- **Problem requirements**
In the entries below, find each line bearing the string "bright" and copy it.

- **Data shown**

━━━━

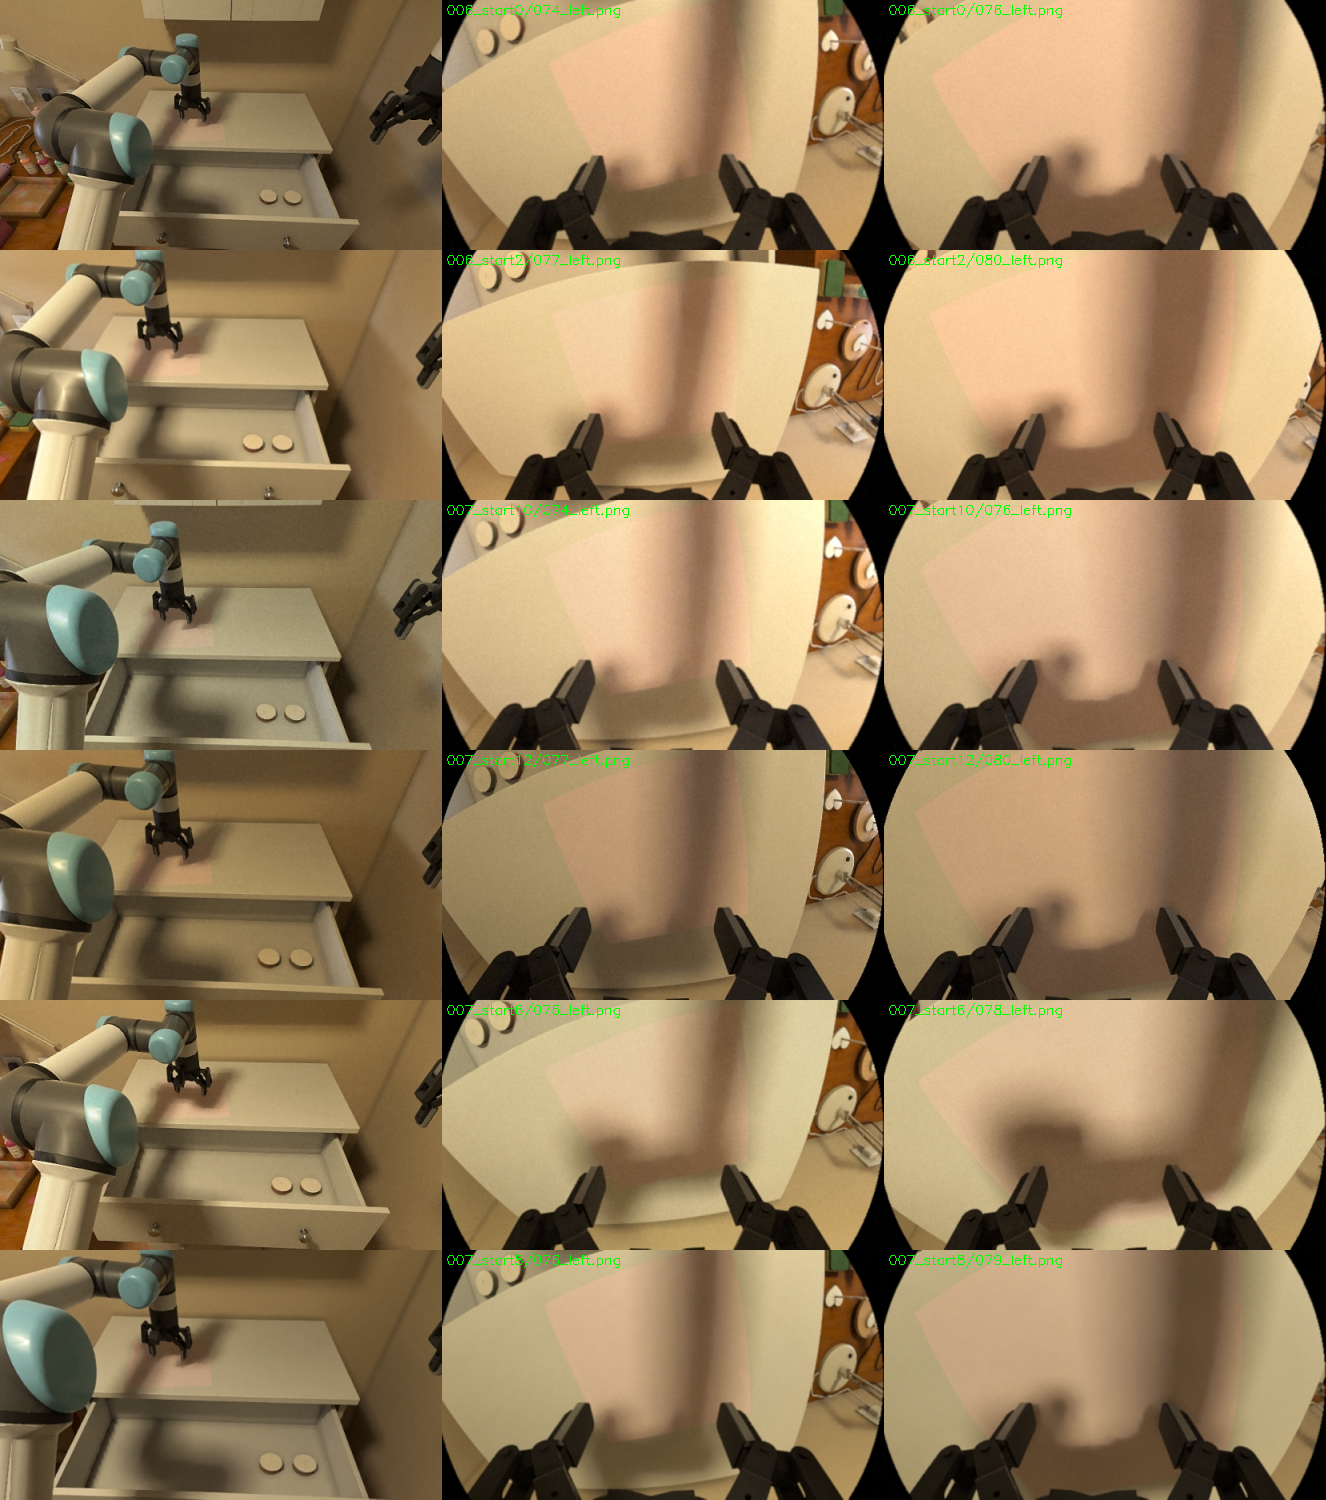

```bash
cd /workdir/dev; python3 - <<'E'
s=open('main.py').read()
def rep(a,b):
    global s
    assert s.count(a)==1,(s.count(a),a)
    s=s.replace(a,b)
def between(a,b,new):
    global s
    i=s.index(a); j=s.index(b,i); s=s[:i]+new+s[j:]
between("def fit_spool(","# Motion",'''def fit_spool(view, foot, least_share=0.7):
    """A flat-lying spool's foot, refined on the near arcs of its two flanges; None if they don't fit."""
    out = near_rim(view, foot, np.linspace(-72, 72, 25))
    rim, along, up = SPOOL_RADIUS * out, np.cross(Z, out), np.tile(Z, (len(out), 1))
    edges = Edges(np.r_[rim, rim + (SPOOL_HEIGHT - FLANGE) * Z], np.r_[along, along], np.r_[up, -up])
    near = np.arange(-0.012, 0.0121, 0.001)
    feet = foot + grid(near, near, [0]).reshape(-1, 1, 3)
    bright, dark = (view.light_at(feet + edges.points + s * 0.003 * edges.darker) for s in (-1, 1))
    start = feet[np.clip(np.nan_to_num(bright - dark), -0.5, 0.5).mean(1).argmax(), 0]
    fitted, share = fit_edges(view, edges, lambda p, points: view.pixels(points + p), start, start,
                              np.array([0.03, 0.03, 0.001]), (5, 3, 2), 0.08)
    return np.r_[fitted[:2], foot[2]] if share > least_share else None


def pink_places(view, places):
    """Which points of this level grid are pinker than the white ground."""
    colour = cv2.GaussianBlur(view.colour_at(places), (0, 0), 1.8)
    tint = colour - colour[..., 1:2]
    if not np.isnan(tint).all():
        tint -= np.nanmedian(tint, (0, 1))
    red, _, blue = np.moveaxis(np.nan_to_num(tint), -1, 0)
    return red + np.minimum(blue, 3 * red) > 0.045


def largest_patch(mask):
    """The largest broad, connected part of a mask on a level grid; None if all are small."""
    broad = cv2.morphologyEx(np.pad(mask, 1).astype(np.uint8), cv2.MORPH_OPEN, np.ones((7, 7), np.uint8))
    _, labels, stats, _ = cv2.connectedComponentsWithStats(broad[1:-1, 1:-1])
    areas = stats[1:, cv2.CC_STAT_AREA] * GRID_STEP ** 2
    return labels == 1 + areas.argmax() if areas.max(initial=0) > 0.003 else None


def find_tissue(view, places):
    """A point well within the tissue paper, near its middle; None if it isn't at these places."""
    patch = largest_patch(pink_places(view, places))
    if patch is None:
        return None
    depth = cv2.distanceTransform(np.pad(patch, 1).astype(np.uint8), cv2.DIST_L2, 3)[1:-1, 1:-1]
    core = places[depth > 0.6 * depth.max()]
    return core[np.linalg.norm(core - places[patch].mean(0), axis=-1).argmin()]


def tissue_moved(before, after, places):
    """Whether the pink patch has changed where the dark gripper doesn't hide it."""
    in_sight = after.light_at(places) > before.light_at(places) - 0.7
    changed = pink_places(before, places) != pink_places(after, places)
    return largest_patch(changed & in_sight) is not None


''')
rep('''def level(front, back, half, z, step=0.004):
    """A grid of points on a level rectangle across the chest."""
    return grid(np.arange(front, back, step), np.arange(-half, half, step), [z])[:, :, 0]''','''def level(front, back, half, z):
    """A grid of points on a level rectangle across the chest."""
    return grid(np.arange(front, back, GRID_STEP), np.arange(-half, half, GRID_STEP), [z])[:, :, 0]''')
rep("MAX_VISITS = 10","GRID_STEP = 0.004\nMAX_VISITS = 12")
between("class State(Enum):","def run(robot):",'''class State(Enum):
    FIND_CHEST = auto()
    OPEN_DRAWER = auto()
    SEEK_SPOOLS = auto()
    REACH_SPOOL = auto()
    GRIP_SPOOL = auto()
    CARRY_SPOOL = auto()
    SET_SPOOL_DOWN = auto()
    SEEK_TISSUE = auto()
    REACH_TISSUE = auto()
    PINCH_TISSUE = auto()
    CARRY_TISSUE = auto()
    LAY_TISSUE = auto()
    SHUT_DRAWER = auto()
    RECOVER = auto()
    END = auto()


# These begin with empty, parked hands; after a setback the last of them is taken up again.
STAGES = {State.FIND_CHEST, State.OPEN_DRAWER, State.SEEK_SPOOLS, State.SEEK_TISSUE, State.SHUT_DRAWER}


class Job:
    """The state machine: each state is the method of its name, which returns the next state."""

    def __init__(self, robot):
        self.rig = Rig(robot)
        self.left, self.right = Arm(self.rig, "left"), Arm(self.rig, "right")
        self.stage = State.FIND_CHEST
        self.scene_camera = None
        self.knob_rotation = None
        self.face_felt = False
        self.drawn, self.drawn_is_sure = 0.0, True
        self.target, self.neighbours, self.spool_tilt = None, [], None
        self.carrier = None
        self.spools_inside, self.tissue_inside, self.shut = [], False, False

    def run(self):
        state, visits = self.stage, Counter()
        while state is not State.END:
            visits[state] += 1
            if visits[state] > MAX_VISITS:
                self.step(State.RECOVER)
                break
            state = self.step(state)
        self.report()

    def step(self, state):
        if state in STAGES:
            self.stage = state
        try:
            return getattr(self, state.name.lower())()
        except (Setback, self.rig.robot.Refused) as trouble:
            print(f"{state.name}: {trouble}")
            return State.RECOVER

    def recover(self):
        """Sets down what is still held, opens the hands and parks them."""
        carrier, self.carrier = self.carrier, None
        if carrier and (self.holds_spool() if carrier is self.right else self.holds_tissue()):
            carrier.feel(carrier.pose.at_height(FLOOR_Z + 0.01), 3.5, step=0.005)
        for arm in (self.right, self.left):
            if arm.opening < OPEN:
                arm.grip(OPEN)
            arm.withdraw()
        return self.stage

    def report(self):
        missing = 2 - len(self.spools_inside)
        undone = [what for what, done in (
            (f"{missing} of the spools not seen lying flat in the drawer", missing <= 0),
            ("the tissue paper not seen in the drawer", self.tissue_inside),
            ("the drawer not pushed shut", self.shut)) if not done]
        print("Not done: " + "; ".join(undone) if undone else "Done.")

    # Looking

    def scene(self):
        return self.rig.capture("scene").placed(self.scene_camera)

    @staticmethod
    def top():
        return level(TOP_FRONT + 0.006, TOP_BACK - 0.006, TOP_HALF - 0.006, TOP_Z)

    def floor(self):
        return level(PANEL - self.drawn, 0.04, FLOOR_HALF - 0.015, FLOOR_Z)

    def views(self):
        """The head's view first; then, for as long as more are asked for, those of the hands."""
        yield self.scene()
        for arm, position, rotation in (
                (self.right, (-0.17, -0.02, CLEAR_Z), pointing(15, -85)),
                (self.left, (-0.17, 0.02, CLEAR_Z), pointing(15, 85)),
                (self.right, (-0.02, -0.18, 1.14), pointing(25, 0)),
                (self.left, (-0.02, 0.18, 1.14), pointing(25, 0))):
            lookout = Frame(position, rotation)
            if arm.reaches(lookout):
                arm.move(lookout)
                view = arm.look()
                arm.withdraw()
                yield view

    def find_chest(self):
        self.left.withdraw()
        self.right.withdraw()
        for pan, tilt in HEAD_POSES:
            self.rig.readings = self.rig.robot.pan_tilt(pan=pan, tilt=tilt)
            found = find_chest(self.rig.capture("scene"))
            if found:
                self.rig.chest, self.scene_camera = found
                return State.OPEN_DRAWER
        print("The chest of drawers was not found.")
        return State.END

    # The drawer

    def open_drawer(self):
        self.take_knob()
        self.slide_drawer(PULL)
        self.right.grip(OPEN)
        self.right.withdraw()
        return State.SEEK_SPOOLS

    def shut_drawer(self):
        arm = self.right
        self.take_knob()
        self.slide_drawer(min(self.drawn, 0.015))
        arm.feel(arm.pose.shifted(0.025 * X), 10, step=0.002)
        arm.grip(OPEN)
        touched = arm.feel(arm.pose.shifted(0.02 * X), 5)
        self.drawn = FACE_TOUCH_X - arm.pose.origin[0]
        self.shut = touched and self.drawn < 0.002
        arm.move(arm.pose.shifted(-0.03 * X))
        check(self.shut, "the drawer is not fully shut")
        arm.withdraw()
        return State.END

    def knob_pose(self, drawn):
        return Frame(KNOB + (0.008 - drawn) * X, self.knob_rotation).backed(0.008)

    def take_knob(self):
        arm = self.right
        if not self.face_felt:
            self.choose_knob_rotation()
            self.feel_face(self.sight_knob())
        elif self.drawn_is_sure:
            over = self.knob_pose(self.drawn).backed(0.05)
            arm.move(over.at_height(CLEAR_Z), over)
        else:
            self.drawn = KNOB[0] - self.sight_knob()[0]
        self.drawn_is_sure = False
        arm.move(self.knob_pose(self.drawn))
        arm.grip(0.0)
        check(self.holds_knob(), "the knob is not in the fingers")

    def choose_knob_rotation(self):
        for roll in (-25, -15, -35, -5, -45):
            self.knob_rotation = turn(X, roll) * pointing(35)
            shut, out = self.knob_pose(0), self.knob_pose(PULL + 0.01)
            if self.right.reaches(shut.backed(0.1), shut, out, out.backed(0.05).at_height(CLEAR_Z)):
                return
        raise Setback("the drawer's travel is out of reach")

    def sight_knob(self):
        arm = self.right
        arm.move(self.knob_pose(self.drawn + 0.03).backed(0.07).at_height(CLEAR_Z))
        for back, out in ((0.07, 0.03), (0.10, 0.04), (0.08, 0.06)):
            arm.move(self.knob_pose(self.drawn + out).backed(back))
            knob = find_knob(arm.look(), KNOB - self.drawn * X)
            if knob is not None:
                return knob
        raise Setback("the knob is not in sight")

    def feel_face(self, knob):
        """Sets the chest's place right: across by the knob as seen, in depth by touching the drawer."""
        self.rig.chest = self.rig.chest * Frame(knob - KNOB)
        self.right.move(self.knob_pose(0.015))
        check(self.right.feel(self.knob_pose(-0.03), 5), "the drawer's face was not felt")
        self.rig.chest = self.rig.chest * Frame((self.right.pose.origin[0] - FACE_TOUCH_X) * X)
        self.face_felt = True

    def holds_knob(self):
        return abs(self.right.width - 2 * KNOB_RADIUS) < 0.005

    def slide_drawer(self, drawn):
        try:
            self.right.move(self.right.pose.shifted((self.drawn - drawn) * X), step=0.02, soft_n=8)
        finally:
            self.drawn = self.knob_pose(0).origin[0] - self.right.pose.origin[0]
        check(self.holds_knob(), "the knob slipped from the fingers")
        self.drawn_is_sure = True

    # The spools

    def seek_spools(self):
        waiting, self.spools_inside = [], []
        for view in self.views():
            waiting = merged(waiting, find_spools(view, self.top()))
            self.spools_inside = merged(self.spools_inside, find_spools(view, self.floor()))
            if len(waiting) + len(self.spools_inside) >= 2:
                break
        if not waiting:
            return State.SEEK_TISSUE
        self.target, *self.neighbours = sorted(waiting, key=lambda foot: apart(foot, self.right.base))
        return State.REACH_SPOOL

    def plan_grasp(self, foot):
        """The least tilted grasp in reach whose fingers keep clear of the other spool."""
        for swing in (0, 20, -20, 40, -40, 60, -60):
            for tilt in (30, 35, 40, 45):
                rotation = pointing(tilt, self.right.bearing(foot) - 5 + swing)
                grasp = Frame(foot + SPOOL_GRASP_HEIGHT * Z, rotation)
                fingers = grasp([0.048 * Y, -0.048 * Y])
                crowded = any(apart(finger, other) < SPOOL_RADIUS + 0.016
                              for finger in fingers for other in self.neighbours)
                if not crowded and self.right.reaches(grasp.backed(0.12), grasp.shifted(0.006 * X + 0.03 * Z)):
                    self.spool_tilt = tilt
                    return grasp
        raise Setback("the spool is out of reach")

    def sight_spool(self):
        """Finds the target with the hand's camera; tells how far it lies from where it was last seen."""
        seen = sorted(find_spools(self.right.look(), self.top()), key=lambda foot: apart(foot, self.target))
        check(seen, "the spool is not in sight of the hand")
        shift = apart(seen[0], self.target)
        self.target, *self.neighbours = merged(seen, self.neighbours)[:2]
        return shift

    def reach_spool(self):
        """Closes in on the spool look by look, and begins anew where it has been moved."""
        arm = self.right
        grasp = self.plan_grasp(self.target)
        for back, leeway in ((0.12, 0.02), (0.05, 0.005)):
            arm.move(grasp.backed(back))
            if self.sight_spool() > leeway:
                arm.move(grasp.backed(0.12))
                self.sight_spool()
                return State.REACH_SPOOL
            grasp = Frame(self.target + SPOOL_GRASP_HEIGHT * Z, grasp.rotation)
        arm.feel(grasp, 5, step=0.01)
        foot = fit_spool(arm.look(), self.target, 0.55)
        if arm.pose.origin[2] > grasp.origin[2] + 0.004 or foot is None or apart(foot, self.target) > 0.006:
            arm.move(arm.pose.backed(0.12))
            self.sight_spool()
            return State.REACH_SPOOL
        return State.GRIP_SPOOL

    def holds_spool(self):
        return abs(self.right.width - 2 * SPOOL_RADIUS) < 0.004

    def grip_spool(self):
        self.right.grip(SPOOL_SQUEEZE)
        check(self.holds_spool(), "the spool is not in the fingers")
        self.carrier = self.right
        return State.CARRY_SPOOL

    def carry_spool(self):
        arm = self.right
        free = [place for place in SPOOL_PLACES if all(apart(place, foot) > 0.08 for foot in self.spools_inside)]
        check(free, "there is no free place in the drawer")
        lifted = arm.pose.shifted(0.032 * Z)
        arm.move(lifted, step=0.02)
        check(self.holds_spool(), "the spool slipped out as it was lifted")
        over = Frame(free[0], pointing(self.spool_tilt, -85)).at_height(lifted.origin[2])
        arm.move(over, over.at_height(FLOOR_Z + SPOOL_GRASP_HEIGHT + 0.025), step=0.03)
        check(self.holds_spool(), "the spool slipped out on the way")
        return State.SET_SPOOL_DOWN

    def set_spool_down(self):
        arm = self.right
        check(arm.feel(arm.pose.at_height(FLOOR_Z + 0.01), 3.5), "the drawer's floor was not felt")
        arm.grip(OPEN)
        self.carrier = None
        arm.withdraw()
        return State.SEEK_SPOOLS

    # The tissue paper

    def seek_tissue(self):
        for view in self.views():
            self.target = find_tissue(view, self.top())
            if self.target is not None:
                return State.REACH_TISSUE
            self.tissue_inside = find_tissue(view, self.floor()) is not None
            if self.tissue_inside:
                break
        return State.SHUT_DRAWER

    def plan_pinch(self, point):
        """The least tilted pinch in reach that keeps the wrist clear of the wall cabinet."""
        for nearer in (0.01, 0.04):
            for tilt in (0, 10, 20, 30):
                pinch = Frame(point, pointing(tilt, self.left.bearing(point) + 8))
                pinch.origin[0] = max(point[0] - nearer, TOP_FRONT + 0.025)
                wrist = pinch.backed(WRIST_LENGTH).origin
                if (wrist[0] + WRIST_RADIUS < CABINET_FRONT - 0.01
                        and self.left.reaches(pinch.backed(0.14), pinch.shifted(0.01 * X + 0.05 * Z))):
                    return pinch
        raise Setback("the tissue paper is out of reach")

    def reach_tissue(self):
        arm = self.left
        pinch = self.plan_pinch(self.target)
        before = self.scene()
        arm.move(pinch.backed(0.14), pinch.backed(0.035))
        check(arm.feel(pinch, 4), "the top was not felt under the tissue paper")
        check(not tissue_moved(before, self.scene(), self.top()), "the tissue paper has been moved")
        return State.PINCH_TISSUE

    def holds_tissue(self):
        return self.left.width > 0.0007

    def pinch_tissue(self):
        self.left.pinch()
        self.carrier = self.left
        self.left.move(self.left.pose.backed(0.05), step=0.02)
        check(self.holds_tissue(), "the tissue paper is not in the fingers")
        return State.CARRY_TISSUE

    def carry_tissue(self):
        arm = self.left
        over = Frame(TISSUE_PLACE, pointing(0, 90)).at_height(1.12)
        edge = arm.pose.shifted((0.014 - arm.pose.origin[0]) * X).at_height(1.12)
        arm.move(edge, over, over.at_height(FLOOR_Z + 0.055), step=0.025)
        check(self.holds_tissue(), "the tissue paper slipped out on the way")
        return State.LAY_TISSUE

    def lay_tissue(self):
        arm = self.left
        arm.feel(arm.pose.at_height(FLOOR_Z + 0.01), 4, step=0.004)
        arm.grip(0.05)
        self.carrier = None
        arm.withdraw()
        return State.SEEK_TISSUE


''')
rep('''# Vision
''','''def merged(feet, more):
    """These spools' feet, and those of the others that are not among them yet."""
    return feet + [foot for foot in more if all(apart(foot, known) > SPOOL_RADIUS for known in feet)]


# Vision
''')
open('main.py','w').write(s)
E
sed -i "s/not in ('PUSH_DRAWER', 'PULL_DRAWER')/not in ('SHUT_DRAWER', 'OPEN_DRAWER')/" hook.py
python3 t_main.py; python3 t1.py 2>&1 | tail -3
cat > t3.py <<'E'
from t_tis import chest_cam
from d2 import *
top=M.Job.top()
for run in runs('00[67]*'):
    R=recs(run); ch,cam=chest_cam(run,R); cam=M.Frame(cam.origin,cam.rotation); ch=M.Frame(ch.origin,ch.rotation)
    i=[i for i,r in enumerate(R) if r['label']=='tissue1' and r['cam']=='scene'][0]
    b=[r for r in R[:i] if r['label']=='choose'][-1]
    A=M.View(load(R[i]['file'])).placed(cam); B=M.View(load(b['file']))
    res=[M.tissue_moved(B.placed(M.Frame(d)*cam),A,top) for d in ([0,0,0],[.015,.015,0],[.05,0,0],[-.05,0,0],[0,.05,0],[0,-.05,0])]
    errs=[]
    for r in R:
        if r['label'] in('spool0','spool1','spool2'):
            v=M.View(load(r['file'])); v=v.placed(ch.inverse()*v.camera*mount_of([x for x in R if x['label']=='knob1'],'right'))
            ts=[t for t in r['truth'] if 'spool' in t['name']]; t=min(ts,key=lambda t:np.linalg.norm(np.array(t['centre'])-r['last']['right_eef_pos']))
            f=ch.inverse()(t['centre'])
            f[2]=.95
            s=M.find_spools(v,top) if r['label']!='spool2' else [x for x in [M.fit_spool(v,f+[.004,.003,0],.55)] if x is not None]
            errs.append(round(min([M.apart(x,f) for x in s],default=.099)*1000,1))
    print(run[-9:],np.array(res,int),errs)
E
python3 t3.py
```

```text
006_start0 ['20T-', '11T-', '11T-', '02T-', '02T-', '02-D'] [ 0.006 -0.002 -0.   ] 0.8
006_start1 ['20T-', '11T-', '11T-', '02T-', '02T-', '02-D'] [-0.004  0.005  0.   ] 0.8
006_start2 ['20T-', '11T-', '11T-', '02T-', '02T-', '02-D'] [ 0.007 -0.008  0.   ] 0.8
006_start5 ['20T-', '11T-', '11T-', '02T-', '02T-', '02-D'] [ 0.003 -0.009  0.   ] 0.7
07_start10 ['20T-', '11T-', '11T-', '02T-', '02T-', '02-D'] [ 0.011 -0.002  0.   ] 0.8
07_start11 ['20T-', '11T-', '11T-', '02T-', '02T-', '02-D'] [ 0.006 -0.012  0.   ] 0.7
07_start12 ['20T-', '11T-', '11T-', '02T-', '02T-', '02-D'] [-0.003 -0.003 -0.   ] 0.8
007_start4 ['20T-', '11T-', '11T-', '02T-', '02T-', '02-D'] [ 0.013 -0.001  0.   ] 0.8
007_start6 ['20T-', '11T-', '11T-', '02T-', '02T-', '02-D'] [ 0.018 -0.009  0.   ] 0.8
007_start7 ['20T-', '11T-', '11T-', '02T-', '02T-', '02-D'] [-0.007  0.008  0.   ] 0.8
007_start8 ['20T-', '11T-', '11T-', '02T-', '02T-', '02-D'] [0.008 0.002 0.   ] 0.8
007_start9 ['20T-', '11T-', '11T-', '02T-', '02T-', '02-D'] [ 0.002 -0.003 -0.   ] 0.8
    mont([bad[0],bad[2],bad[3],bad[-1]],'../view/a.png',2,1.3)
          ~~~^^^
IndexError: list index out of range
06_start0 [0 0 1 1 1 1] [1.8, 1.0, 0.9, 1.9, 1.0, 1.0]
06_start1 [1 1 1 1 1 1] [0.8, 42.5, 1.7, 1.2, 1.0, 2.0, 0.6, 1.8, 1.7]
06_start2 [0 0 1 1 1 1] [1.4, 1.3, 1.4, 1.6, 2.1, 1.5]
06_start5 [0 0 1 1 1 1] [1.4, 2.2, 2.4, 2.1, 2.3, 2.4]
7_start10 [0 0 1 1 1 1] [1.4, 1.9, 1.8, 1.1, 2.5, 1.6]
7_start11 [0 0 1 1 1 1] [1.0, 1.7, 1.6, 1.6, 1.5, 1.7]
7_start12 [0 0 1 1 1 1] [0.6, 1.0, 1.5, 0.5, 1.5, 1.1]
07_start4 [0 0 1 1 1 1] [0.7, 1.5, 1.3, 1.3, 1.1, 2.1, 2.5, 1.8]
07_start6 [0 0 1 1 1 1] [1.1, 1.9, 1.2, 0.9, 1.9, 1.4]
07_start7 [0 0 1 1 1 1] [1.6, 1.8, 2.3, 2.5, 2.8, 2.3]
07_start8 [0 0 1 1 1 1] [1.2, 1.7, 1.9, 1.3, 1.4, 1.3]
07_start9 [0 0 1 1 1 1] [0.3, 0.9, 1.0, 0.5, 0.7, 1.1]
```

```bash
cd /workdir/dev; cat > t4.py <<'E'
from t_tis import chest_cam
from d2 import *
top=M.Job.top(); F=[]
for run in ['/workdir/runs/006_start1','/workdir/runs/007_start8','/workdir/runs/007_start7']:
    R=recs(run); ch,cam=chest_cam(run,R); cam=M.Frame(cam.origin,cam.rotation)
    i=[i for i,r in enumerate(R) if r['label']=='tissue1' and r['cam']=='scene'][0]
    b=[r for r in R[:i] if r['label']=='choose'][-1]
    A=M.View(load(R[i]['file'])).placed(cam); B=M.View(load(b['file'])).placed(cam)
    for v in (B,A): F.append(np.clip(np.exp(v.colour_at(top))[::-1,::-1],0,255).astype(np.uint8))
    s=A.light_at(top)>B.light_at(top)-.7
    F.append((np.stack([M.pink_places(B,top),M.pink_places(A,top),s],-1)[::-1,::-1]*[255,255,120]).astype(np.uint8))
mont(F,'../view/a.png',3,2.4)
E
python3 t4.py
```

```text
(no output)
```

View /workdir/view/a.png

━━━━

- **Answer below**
    bright, dark = (view.light_at(feet + edges.points + s * 0.003 * edges.darker) for s in (-1, 1))
    start = feet[np.clip(np.nan_to_num(bright - dark), -0.5, 0.5).mean(1).argmax(), 0]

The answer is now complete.